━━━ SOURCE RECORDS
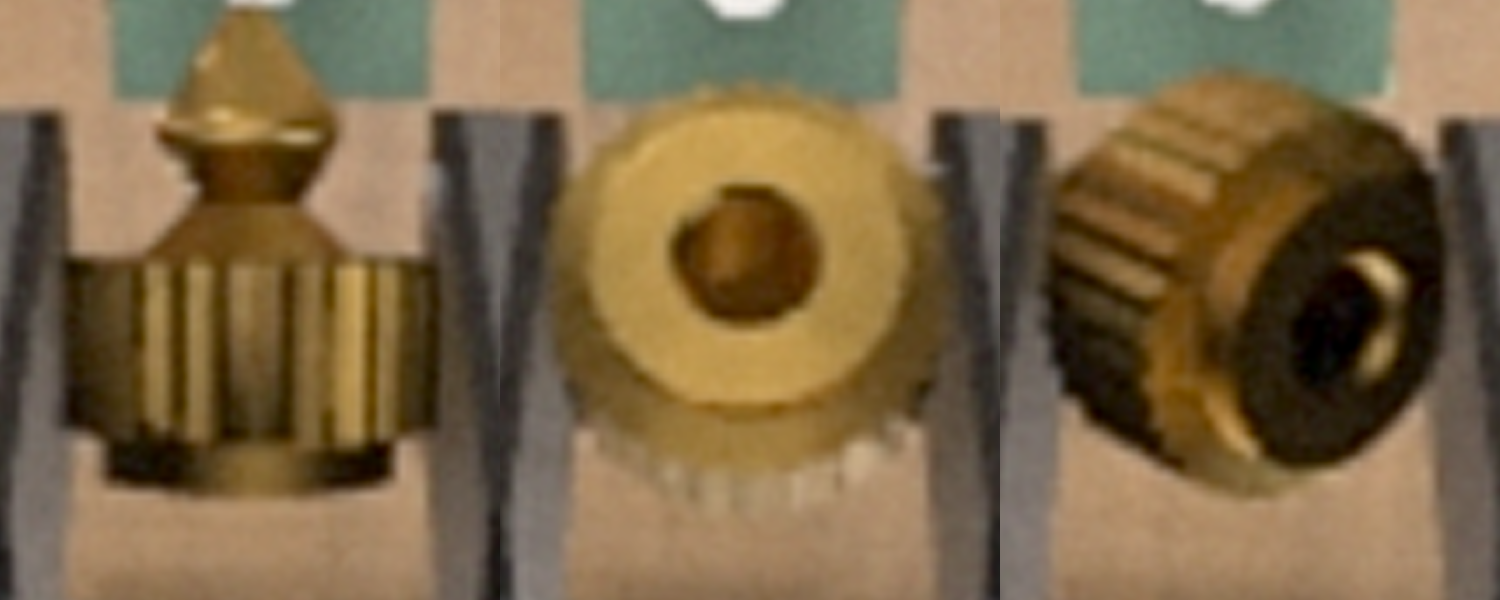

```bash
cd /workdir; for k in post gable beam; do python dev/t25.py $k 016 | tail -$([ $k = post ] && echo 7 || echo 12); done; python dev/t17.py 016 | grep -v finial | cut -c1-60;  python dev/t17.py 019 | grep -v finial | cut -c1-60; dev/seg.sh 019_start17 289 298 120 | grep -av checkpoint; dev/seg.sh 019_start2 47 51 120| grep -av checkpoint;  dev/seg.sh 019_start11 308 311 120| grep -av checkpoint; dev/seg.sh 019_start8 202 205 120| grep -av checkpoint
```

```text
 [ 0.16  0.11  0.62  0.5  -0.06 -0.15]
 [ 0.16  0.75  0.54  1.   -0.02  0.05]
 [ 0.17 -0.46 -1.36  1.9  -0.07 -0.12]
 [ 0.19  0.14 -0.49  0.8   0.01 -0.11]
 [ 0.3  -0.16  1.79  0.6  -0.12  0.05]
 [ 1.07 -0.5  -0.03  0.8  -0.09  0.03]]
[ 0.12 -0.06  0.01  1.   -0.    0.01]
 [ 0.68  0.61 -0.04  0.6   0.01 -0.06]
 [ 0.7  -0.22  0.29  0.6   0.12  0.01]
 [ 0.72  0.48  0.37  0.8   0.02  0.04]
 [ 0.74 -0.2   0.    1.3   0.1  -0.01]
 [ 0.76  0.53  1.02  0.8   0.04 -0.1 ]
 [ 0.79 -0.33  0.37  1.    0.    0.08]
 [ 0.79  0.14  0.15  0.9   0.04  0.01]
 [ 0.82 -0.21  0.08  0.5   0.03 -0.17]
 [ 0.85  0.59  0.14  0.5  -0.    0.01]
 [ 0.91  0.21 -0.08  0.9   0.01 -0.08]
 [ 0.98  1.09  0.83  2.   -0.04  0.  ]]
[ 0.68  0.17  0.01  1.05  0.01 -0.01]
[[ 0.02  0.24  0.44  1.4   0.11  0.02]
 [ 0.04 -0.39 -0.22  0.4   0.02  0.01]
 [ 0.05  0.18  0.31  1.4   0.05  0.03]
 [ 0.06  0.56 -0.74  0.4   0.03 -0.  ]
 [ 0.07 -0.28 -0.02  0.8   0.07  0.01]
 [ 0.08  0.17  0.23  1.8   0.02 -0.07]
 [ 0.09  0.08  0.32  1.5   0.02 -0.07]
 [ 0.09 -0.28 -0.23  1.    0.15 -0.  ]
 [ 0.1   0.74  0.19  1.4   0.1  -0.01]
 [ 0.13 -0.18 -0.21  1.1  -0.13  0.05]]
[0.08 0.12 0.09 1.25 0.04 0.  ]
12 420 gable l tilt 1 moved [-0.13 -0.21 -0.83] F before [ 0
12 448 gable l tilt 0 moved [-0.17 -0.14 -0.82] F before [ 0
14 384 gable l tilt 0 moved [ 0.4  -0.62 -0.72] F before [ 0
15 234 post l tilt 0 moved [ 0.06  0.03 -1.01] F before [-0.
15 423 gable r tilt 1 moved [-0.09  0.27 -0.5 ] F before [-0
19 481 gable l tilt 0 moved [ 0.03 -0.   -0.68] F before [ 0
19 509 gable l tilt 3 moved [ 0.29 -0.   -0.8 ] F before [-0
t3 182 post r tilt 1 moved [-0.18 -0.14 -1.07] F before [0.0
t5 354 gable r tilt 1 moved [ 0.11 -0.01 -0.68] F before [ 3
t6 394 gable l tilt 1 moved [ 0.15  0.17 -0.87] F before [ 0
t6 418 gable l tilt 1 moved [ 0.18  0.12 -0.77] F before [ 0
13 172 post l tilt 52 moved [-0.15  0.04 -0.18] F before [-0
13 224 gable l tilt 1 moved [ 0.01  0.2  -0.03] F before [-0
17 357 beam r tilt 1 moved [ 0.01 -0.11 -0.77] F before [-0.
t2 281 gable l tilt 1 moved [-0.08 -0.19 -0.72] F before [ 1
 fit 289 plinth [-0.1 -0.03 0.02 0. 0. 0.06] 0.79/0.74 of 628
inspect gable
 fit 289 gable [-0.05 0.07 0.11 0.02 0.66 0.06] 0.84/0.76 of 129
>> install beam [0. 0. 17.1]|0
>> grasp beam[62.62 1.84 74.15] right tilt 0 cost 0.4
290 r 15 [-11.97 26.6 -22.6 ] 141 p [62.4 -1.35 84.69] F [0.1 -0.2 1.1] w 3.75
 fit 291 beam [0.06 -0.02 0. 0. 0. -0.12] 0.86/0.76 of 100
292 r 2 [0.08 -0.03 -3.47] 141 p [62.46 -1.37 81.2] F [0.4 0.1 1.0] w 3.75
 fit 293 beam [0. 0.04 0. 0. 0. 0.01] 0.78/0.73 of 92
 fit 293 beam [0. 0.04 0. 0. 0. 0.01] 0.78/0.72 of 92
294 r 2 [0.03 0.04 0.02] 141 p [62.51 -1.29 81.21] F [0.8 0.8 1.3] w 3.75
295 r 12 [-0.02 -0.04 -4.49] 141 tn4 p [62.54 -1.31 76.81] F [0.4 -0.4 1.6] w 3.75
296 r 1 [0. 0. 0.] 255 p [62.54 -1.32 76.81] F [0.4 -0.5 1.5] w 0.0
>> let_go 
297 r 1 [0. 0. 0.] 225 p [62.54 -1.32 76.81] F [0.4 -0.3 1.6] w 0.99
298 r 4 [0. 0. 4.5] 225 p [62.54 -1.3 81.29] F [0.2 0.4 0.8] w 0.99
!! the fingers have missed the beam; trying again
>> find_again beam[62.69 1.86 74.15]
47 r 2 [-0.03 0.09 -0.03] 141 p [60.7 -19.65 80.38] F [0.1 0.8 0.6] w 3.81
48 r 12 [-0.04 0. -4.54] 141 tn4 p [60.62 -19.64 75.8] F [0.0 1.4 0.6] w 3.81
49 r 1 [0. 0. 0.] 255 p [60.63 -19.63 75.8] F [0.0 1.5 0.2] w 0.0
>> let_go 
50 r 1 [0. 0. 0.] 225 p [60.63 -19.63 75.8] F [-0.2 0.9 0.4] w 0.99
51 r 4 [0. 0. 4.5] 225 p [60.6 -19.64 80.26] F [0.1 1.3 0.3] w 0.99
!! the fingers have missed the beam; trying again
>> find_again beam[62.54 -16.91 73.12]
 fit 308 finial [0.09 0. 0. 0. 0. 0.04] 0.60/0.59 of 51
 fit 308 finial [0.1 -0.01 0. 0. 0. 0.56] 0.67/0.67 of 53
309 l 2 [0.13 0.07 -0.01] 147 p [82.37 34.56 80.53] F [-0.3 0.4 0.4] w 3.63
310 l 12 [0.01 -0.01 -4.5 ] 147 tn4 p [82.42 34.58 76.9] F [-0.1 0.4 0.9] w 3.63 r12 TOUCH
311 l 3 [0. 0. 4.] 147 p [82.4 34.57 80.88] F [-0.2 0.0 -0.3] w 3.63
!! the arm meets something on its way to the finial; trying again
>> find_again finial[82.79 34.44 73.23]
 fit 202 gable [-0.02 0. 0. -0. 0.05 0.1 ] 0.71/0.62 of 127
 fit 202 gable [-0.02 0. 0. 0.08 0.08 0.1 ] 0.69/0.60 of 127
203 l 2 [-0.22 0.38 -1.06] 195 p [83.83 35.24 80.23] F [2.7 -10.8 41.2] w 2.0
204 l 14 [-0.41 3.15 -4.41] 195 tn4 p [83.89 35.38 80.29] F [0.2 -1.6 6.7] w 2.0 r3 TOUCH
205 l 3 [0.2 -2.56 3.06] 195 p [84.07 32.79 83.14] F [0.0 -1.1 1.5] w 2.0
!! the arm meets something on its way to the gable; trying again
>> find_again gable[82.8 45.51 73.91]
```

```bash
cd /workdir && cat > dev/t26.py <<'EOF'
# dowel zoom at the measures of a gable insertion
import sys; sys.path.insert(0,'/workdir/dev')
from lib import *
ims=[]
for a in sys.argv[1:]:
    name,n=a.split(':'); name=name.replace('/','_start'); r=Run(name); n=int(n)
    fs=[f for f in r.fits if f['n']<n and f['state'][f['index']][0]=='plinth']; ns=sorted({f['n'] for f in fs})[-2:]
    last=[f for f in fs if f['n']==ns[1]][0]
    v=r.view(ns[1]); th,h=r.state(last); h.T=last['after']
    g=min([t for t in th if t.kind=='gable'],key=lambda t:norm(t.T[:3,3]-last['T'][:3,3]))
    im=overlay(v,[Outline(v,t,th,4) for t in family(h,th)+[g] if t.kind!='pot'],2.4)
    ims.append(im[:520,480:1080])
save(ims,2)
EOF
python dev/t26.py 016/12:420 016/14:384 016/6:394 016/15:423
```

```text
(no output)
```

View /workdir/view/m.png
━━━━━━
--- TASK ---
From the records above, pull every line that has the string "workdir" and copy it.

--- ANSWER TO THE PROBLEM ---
cd /workdir; for k in post gable beam; do python dev/t25.py $k 016 | tail -$([ $k = post ] && echo 7 || echo 12); done; python dev/t17.py 016 | grep -v finial | cut -c1-60;  python dev/t17.py 019 | grep -v finial | cut -c1-60; dev/seg.sh 019_start17 289 298 120 | grep -av checkpoint; dev/seg.sh 019_start2 47 51 120| grep -av checkpoint;  dev/seg.sh 019_start11 308 311 120| grep -av checkpoint; dev/seg.sh 019_start8 202 205 120| grep -av checkpoint
cd /workdir && cat > dev/t26.py <<'EOF'
import sys; sys.path.insert(0,'/workdir/dev')
View /workdir/view/m.png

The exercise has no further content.